Конечно, поостыв, я своё решение поменял и продолжал исправно навещать родителей «по праздникам», отдавая им сыновний долг, ведь это всё ещё были мои родители. Ладил я с ними или нет – но других всё равно не имел.

Лет с шестнадцати я стал примечать в городе любопытные вещи: иногда здесь можно было встретить людей, отличных от других. Нет, внешне они выглядели точно так же, как все: в брендовой одежде или попроще, с дорогим маникюром или без него, современными стрижками или не очень… Но их всегда выдавали глаза.

Их глаза были не такими, как у большинства людей. Вернее, в них вообще не было ничего человеческого – лишь чудовищно сильный голод.

Сначала я этого испугался и пытался избегать городских улиц, но позже любопытство взяло верх, и я начал специально их искать.

Спустя несколько лет я легко мог отличать «их» от «нас», а также знал, каких мест они предпочитают держаться, а какие обходят стороной. Что примечательно, в дикой местности их не было. Совсем.

Когда я пытался говорить об этом с бабушкой – единственным человеком, которому мог доверять, – она лишь отпускала шутки о моей бурной фантазии и предлагала мне вступить в литературный кружок.

 

Иногда мне казалось, что она готова была вот-вот в чём-то сознаться, что-то рассказать мне – но стоило об этом спросить, бабушка резко меняла тему. В другие моменты я буквально чувствовал на себе, как она о чём-то сильно сожалела. А иногда – что её одолевала невыносимая тоска. Бабушка говорила, что ей становится легче, стоит мне только её обнять. И я охотно делал это, поскольку не знал, чем ещё мог отплатить за её доброту.

Я понятия не имел, было ли это просто словами бабушки, чтобы меня утешить, или я действительно обладал какими-то способностями, которых не понимал, а спросить было не у кого. Поэтому всё что я мог – просто продолжать наблюдать.

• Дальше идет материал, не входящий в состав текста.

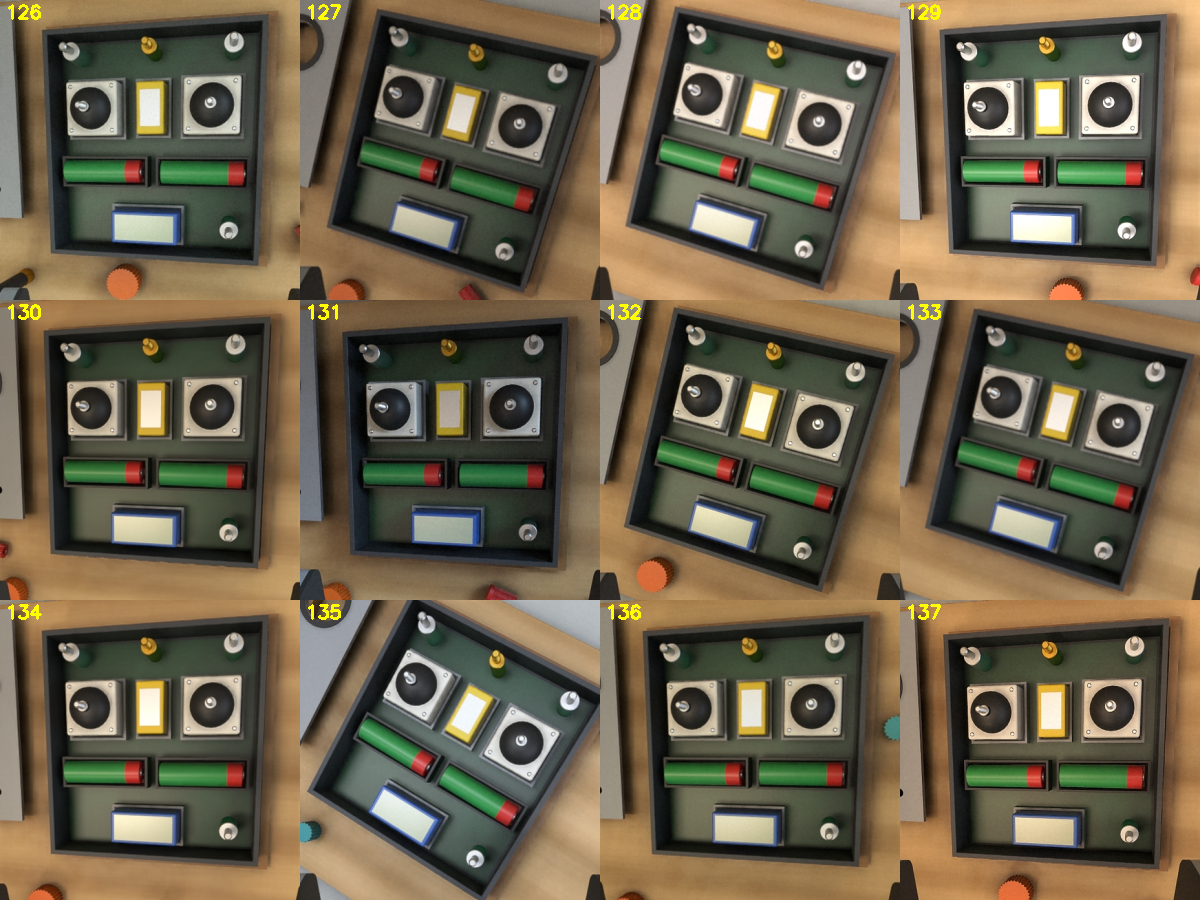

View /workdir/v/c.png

Чем старше я становился, тем больше сомневался в мире, в котором жил. Иногда мне представлялось, что его пронизывают невидимые нити, которые ткут не иначе как ткань бытия, – и кто-то или что-то умело управляет ими, чтобы кривить пространство. В некоторые моменты меня накрывало такое явное чувство диссонанса, что хотелось кричать: «Всё должно быть не так!» и рвать на себе волосы от досады.

Возможно, мама была права, и мне действительно стоило наведаться к врачу, но я этого так боялся, что раз за разом убеждал себя в том, что со мной всё в порядке. Я старался отвлечься от самого себя как только мог, и потому с головой уходил в музыку. Вряд ли, конечно, уровень моего среднего образования позволит поступить в приличное место, и уж тем более мне никогда не попасть в Академию Нот, лучшие выпускники которой создавали композиции для ТВ. Но как-нибудь заработать на жизнь я смогу.